Pengalaman itulah yang sekarang dipakai Badan Tim Nasional (BTN) bersama pelatih John Herdman untuk menyusun tim Indonesia di ASEAN Hyundai Cup 2026 atau Piala AFF 2026. Sekarang, kemampuan main bola bukan satu-satunya syarat buat pakai seragam Garuda.
Di balik proses seleksi yang sedang berjalan, Herdman malah lebih fokus pada satu hal yang selama ini sering jadi pembeda di pertandingan penting, yaitu kekuatan mental pemain.
Ketua BTN Sumardji bilang, pembentukan karakter jadi bagian penting dalam persiapan tim. Kata dia, dari hasil evaluasi kegagalan Indonesia di Piala AFF, kualitas teknik saja tidak cukup buat jadi juara.
“Kalau ditanya evaluasinya, dari sekian tahun kita tidak pernah juara ya banyak. Salah satu evaluasi paling utama adalah bagaimana membangun karakter mental pemain. Ini penting,” ujar Sumardji di forum Water Break PSSI Pers di SCBD, Jakarta, Jumat, 3 Juli 2026.
Dia menjelaskan, John Herdman dari awal sudah bikin program yang tidak cuma fokus pada kualitas main, tapi juga bangun fondasi mental yang kuat.
“Coach John mengkolaborasi dan menyeimbangkan kekuatan mental, fisik, dan skill. Semua ini digabung biar tercapai kekuatan yang jadi dasar,” jelasnya.
Dengan kata lain, pemain yang punya teknik tinggi belum tentu otomatis dapat tempat kalau belum memenuhi standar mental dan fisik yang diinginkan pelatih.
Sumardji merasa, aspek mental selama ini jadi salah satu penyebab Indonesia sering gagal melangkah lebih jauh di turnamen Asia Tenggara.

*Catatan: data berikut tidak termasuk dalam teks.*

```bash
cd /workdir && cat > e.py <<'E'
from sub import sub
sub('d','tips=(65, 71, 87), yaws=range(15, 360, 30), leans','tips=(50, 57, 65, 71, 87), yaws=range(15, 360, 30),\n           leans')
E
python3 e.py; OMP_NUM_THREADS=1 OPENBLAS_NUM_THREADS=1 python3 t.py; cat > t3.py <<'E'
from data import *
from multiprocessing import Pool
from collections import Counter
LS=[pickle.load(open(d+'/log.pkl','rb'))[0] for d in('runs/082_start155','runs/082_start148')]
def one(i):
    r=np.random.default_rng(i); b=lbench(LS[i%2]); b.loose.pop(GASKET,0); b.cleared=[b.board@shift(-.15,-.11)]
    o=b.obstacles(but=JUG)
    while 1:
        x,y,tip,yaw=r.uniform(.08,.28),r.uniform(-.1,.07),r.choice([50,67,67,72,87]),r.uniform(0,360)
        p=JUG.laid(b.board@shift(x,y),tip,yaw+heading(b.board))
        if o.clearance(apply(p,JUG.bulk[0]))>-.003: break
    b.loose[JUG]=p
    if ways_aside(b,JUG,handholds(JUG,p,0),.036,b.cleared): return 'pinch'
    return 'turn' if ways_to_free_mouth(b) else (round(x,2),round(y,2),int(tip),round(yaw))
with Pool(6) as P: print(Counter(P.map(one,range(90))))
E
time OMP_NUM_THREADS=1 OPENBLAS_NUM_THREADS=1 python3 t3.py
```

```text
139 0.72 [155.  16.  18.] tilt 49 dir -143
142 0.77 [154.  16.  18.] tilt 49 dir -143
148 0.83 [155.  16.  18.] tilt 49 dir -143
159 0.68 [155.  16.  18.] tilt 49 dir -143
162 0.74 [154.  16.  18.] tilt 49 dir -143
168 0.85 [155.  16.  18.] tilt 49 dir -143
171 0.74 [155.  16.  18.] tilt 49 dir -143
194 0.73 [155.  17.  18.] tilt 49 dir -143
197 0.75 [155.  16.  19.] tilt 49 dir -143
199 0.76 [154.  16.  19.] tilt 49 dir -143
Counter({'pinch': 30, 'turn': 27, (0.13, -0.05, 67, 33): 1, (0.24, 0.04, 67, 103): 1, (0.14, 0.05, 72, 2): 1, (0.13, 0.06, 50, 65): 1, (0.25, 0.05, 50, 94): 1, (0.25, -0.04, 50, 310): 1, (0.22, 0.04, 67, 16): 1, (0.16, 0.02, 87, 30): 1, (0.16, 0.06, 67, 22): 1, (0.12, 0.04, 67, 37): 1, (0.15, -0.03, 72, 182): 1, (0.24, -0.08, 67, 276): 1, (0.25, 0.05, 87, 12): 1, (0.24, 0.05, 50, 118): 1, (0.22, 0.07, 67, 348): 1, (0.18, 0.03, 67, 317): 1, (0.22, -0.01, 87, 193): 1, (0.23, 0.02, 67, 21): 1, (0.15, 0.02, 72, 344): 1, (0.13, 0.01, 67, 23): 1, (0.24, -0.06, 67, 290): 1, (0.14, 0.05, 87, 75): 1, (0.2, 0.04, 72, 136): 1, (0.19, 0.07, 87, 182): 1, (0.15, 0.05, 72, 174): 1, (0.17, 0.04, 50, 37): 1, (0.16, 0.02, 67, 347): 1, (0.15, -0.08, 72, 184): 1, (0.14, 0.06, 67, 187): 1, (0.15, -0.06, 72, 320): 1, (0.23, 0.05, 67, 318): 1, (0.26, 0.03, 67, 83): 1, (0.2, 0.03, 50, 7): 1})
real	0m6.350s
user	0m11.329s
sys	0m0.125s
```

Karena itu, selama pemusatan latihan semua pemain akan dipantau secara menyeluruh. Tim pelatih akan evaluasi perkembangan masing-masing sebelum menentukan skuad final.
“Nanti ketika anak-anak TC pasti bisa kita lihat. Dari tanggal 5 kita akan analisa dan detail individual para pemain. Semua akan dievaluasi sebelum menentukan 24, 25, atau 26 pemain,” katanya. Proses dilakuin di Bali dengan pemusatan latihan bertahap. Awalnya ada 46 pemain, sekarang jumlahnya terus dikurangin. Kira-kira 25 sampai 26 orang yang bakal dibawa ke turnamen.